Background: Chronic graft-versus-host disease (cGVHD) remains the leading cause of non-relapse mortality (NRM) in patients who undergo allogeneic stem cell transplantation (alloHCT), with a 50-70% incidence after calcineurin inhibitor (CNI) and methotrexate-based prophylaxis. Fibrotic manifestations of cGVHD, such as scleroderma, joint facial involvement, and bronchiolitis obliterans syndrome (BOS), are associated with significant morbidity and mortality. Post-transplant cyclophosphamide (PTCy) as GVHD prophylaxis can significantly reduce the incidence of cGVHD compared to conventional GVHD prophylaxis strategies in reduced-intensity conditioning (RIC) setting (Bolanos Mead et al., NEJM 2023), with recent trends showing increasing utilization of PTCy as the preferred GVHD prophylaxis strategy across all donor and conditioning types. However, its specific impact in preventing fibrotic cGVHD is not well-defined.

Methods: This single-center, retrospective study included adult patients (>18 years) who underwent first alloHCT using PTCy-based GVHD prophylaxis at City of Hope (COH) between January 1, 2020, and December 31, 2023 (n=531). Patients receiving concurrent ATG or Jak inhibitors, bone marrow graft, second HCT, and those with relapses prior to cGVHD onset were excluded. The final cohort included 462 patients who underwent haploidentical (haplo), mismatched unrelated donor (mMUD), or matched unrelated donor (MUD) alloHCT.

Primary endpoints included incidence, severity, and cGVHD organ involvement, focusing on fibrotic features of the skin, lungs and joint fascia using the 2014 NIH consensus criteria (Jagasia et al., BBMT 2015). Secondary endpoints were NRM, overall survival (OS) and systemic immunosuppression treatment patterns. Patient data were extracted from the COH database and verified through chart review under IRB-approved protocol.

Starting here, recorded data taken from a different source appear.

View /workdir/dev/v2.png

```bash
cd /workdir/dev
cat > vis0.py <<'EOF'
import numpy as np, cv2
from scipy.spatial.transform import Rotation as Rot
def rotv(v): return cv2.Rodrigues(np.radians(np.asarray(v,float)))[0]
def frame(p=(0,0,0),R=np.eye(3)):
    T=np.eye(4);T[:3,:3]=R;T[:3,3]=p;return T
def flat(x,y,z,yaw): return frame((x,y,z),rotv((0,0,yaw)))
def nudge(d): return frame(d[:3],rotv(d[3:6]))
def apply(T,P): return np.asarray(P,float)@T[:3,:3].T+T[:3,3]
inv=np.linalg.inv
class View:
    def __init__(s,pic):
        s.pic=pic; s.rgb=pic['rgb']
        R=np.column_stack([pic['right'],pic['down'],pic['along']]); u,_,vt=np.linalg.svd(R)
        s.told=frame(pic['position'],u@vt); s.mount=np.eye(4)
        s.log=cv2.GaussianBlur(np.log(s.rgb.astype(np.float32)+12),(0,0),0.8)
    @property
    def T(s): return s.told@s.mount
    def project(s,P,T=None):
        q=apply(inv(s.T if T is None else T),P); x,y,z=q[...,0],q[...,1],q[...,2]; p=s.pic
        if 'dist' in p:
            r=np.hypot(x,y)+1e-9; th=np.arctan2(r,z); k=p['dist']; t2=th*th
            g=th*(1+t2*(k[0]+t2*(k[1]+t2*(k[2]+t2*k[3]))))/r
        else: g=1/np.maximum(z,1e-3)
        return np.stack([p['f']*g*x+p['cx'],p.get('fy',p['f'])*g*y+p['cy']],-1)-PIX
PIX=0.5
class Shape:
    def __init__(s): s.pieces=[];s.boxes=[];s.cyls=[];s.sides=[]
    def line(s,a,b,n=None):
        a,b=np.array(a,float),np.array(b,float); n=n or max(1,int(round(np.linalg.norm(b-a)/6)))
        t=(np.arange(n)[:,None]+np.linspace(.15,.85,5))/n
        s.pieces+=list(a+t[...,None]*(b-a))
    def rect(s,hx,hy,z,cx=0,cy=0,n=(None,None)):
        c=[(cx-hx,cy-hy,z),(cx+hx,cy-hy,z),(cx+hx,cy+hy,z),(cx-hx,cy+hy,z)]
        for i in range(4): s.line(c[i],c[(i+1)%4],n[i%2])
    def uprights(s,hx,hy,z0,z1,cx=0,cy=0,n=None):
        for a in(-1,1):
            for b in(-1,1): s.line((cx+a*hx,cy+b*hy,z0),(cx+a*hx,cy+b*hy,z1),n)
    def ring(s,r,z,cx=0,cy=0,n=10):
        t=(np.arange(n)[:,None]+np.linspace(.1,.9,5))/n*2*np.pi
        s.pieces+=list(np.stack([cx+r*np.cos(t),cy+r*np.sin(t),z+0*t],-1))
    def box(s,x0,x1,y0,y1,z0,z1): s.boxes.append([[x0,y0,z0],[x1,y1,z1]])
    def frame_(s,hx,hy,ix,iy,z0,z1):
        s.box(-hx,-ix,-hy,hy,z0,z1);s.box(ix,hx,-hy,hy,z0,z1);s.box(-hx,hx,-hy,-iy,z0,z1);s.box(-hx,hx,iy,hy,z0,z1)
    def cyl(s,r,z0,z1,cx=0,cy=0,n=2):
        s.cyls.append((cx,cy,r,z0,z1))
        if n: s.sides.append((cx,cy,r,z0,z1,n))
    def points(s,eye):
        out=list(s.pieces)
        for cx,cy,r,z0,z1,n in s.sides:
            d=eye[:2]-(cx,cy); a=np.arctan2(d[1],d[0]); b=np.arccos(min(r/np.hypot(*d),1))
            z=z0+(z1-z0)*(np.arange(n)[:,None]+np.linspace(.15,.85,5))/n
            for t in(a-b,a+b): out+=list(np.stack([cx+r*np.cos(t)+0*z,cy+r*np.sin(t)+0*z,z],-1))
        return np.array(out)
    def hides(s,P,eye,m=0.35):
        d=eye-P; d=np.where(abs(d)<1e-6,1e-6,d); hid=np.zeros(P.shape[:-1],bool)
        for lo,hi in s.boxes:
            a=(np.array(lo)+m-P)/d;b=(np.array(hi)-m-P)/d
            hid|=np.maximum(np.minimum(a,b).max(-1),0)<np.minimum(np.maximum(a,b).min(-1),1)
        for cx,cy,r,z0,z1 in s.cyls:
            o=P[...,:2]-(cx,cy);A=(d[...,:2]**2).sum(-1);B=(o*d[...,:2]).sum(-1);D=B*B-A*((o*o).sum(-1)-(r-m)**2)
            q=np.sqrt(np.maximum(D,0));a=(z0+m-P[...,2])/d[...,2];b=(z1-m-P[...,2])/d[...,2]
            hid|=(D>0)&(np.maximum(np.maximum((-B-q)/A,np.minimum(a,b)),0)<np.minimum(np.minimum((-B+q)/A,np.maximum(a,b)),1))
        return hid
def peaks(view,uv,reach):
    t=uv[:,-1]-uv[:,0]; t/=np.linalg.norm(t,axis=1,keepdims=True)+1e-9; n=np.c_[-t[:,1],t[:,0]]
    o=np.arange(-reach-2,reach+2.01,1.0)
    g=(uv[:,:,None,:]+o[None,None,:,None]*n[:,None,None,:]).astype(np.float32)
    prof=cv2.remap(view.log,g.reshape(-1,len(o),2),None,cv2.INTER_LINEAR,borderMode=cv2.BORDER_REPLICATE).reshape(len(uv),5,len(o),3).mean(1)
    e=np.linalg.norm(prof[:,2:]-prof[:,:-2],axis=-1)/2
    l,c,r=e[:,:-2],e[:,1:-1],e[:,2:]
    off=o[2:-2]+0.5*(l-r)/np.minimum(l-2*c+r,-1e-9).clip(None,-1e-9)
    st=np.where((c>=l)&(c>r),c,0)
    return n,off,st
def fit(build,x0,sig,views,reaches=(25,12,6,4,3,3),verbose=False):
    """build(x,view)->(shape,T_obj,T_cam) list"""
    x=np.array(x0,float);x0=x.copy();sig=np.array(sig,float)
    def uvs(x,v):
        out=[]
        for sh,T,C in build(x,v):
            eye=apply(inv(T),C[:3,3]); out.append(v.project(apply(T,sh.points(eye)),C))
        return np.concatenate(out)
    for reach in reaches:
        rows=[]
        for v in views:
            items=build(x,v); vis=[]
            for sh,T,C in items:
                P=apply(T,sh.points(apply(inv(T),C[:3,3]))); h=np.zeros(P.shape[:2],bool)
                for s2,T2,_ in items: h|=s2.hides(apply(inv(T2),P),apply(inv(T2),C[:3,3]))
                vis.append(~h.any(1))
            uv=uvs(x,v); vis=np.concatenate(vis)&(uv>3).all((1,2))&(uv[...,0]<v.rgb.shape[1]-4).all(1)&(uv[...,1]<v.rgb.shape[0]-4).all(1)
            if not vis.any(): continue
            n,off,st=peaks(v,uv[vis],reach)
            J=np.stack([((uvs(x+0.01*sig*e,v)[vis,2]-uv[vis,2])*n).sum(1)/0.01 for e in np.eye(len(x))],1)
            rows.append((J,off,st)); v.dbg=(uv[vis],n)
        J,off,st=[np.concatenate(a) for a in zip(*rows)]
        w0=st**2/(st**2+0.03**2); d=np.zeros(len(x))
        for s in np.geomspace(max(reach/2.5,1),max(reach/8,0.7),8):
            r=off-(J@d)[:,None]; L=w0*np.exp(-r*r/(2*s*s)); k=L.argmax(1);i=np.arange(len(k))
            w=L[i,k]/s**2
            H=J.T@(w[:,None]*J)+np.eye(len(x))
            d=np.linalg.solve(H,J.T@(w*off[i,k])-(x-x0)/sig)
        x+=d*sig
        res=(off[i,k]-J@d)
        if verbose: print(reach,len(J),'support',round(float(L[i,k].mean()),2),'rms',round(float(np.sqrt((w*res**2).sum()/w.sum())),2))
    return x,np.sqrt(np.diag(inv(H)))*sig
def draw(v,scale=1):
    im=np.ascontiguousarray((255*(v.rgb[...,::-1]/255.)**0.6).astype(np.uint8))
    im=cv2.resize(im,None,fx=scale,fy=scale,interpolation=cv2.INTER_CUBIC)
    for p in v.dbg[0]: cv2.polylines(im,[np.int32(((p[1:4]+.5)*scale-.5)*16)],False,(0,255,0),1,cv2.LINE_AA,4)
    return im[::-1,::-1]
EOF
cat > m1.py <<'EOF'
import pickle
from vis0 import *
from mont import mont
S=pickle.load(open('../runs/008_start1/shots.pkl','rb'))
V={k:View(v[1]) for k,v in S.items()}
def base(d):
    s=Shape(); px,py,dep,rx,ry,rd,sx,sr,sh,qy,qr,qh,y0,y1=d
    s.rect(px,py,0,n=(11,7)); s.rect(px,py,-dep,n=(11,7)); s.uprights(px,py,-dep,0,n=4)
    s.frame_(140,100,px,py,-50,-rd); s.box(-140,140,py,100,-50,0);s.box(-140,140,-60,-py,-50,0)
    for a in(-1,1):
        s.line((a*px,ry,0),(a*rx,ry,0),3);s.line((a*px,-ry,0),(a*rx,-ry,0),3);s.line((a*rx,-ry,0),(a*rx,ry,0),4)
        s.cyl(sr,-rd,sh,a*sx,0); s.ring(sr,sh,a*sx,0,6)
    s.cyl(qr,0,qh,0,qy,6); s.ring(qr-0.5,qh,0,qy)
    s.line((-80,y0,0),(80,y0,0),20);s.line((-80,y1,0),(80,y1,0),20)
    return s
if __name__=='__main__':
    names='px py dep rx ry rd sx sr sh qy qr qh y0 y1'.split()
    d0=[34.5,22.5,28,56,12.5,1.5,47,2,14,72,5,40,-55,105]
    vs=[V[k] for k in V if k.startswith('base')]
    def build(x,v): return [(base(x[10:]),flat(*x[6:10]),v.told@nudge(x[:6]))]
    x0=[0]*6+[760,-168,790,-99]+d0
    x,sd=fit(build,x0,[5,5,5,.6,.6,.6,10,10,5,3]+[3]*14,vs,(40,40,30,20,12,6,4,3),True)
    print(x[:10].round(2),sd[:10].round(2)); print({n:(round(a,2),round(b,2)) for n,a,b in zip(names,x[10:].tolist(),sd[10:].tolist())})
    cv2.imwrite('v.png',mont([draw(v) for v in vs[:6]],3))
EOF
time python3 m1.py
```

Results: Median age at HCT was 56 years (range: 19-82), 66% recipients were male, and the most common indication for HCT was AML (39%) among 201 patients who developed cGVHD. Conditioning regimens were myeloablative (46%, n=93) or non-myeloablative/RIC (54%, n=108). Most patients received tacrolimus and mycophenolate mofetil (88%) or sirolimus (10%) in combination with PTCy. Disease risk index was low-intermediate in 68%, KPS ≥90 in 75%, and HCT-CI 0–2 in 56%. Donor types included haplo (n=102), mMUD (n=63), and MUD (n=45). Grade 2-4 acute GVHD prior to cGVHD onset occurred in 39% (n=78) patients. Median time to cGVHD onset was 161 days (range: 63-1181). With a median duration of follow-up of 22.5 months, 43% (n=201/462) patients developed cGVHD. Two-year cumulative cGVHD incidence was 46% (haplo), 40% (mMUD) and 40% (MUD). Based on the 2014 NIH criteria, the majority of cGVHD cases were mild (59%, n=118) and moderate (28%, n=56). Severe cGVHD was seen in the remaining patients (13%, n=27). Most patients had 1-2 organs involved (86%), while multiorgan involvement (>4 organs) was rare (7%). The most commonly affected organs were the skin (71%), mouth (30%), and eyes (22%), with similar distribution across all donor types. Fibrotic manifestations were infrequent, with scleroderma observed in 7 (3%) patients, severe joint or fascia involvement in 2 (1%) patients, and BOS in 11 (5%) patients. In patients who developed moderate-severe cGVHD, corticosteroids were used as first-line therapy in 88% (n=73/83) patients. In patients who failed frontline corticosteroids, 71 (85%) patients received novel agents, with ruxolitinib being the most frequently used first-line salvage agent in 70 (84%) patients, followed by infrequent use of other therapies—ECP, rituximab or belumosudil (n=8 each, 9.5%). The 2-year OS rate was similar across donor types and was 85% for haplo (95% CI: 77-93%), 77% for mMUD (95% CI: 67-89%), and 82% for MUD (95% CI: 70-95%) [p=0.089]. The 2-year NRM rate was 9% for haplo (95% CI: 5-18%), 16% for mMUD (95% CI: 9-29%), and 10% for MUD (95% CI: 4-26%) [p=0.21] and similar across all donor types.

Conclusion: PTCy-based GVHD prophylaxis is associated with a lower incidence of moderate-to-severe cGVHD, particularly fibrotic GVHD subtypes, when compared to conventional CNI-based prophylaxis regimens. Most patients who developed cGVHD responded to corticosteroids or ruxolitinib. Our data supports the efficacy and versatility of PTCy in GVHD prevention across different donor types.